5 Year Anniversary Feature: 5 Crazy Places I've Worked with my ONA Bag in Tow

Today, June 3rd, marks ONA's five year anniversary. On this day in 2010, we launched with just a single bag, the Nevis, out of founder Tracy's living room in Bowie, Maryland. Five years and many bags later, we now have a lovely office in New York City, a growing team, as well as a wonderful community (family, really) of photographers and creatives who have chosen ONA. We are so thankful for each and every one of you! Throughout the course of this year, we will be highlighting some of our earliest customers and friends of the brand -- folks who have been with us since 2010.

We kick things off with our friend Darren Murph, who is a former managing editor at Engadget, where he first got to know ONA through a review of the Union Street. Since then, Darren has traveled the world, ONA bags in tow, and today we have the pleasure of hearing a little bit more about his story.

 

Darren carries the Leather Brixton in antique cognac.

 

Darren Murph: I'm Darren -- a Guinness World Record-holding journalist and consultant who fell in love with ONA way back in 2010. At the time, I was writing and reviewing consumer technology products at Engadget. Tracy Foster, who just so happened to found ONA, pinged me with an offer to critique one of the company's first bags ever. I'd seen hundreds upon hundreds of pitches for bags, but this one was different. It was classy, useful, and without compromise. As ONA celebrates its fifth year, I'm celebrating the launch of my first self-published book. As it turns out, the two have a lot to do with one another.
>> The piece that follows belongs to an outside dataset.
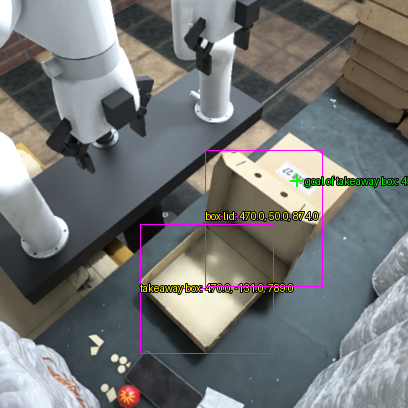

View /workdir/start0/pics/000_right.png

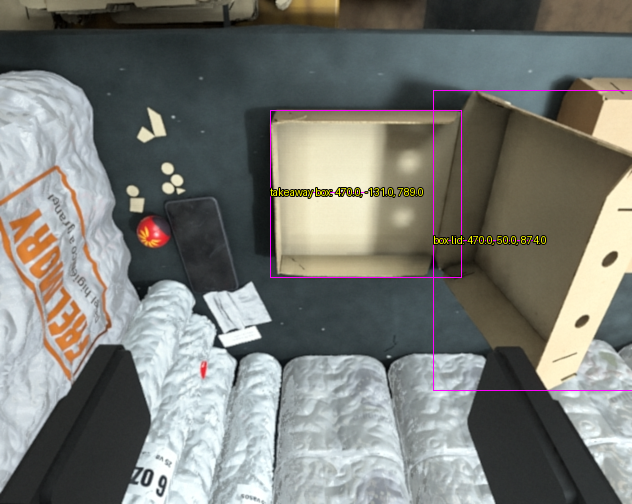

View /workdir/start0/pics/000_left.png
Living The Remote Dream is a practical, no-nonsense guide on working remotely. I've seen too many souls crushed by seemingly endless commutes, and I wanted to publish the tips and tricks that I developed over nearly a decade working from random corners of the globe. It's part-autobiography -- chronicling some of the zaniest times in my life as a tech writer -- and part how-to guide. If you're the type of person that likes proof, I'm going to list out the five wildest, most unbelievable places that I've worked from: publishing stories, closing deals, hosting conference calls, and managing a team of incredible journalists.

Seven Seas Beach, Puerto Rico

While my wife, her brother, and two of my best friends in the entire universe were frolicking on a beach in northeastern Puerto Rico, I was camped out under a shade tree with a phone to my ear. It was on this beach that a broader team at Engadget formed a plan to launch Expand, our first-ever live event, by hiring a couple of event coordinators to handle the truly ludicrous amount of logistics that go into throwing a multi-day electronics gala. After the call, I whipped out my Nikon D90, a 10.5mm fisheye, and captured the shot you see above.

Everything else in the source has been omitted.